Hurricane Tammy churns in Atlantic as weaker storm falls apart near Nicaragua

ORLANDO, Fla. — Hurricane Tammy has moved into the open Atlantic while newly formed Tropical Depression Twenty-One fell apart as it moved ashore into Central America on Tuesday.

As of 5 p.m., the center of Tammy was located about 565 miles south-southeast of Bermuda moving northeast at 8 mph with maximum sustained winds of 75 mph.

“This general motion is expected to continue through Wednesday. A turn toward the north at a slower forward speed is forecast to begin on Thursday,” forecasters said. “Slight strengthening is possible during the next day or two. Weakening is expected after that. Tammy is forecast to become apost-tropical cyclone on Thursday.”

Its five-day track has it venturing back toward Bermuda, but after turning post-tropical. For now its hurricane-force winds extend out 25 miles and tropical-storm-force winds extend out 175 miles.

The system that made landfall on the island of Barbuda on Sunday is continuing to leave behind swells affecting the Caribbean’s northern Leeward Islands, British and U.S. Virgin Islands and Puerto Rico. With it comes heavy surf and rip current conditions.

Elsewhere, the 2023 hurricane season saw the development of its 21st official system with the formation of a new tropical depression in the far southwestern Caribbean Sea on Monday.
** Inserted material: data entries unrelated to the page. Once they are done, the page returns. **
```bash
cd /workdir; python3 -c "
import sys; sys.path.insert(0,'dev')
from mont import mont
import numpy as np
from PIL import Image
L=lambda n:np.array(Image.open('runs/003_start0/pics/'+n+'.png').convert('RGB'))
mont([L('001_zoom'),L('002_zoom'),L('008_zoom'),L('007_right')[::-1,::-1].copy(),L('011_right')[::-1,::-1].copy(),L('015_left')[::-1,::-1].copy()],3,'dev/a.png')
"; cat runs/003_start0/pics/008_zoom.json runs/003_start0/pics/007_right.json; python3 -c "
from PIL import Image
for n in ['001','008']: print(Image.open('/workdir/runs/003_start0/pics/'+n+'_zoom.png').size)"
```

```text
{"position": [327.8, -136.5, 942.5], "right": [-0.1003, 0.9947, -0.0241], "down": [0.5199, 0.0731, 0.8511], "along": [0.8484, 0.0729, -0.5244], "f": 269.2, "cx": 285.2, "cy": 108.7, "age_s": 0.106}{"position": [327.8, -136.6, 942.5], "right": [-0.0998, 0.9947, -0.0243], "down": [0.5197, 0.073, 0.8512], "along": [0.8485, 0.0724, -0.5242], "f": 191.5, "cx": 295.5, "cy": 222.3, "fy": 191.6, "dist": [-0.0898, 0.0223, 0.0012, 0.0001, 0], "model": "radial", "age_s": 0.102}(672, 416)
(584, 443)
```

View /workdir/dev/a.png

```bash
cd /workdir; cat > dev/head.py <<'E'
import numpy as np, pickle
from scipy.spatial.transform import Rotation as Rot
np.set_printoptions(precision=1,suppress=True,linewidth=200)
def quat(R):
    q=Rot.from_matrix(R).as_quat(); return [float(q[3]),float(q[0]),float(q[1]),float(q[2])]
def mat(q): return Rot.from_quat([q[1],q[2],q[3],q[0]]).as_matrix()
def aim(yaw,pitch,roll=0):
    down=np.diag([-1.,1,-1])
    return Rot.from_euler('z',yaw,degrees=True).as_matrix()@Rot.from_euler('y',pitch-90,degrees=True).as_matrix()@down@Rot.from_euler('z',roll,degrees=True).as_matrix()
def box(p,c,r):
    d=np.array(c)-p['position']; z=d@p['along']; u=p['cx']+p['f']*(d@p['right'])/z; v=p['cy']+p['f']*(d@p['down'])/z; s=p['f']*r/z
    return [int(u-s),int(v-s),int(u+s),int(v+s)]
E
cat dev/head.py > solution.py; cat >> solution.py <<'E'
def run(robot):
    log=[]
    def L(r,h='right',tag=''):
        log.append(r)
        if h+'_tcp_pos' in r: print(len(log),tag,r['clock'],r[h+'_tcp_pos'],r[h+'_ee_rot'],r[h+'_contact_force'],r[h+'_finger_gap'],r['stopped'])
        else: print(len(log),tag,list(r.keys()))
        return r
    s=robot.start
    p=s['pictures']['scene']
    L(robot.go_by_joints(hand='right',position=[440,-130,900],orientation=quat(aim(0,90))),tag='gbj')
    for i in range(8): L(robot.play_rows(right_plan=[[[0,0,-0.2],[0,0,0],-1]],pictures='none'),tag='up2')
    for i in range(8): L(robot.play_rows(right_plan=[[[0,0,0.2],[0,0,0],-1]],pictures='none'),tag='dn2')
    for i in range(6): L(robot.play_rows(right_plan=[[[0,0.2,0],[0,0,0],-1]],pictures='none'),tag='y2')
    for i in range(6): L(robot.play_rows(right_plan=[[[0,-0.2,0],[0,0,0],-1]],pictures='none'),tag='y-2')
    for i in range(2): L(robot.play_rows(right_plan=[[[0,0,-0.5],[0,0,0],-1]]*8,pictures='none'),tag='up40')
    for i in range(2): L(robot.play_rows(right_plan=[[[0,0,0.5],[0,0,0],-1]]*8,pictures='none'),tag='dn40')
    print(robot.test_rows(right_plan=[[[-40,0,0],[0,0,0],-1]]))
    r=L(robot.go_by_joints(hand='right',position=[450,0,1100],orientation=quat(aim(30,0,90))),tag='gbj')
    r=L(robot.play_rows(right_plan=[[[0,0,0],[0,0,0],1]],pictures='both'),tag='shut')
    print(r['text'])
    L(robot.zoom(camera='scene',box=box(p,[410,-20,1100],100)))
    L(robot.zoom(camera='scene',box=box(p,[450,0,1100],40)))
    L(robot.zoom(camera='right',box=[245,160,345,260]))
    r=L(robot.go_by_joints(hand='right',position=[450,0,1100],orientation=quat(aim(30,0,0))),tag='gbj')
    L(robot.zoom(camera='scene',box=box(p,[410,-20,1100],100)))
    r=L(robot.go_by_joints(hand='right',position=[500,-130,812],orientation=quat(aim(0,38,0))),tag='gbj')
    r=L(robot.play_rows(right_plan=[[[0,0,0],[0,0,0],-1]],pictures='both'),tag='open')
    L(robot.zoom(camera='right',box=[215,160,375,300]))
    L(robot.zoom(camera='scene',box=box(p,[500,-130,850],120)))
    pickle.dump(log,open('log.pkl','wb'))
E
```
As of 11 a.m. Tuesday, though, Tropical Depression Twenty-One had become just remnants located about 130 miles north-northwest of Bluefields, Nicaragua, moving west-northwest at 3 mph with maximum sustained winds of 25 mph.

Rainfall could still be as high as 12 inches in some areas of Nicaragua and as high as 6 inches across southern and eastern Honduras. The rains could bring flash and urban flooding and a risk of mudslides in areas of higher terrain, the NHC said.

TD 21 became the season’s first tropical depression to not intensify into a named tropical storm. 2023 had an unnamed subtropical storm in January, and then after the official season started June 30 has served up 19 named storms including seven hurricanes.

Only Vince and Whitney remain on the initial 21-letter list from the World Meteorological Organization, which skips the letters Q, U, X, Y and Z.

The hurricane season ends Nov. 30, although any system that forms before the end of the December would be considered part of the 2023 hurricane season. If the tropics churn out enough named storms, they would pull names from a supplemental list from the WMO beginning with Adria.

Only 2005 and 2020 had to venture beyond the initial 21 names, although both of those years relied on the Greek alphabet for supplemental names, some thing that the WMO shifted away from citing potential confusion among similarly named systems like Eta and Beta.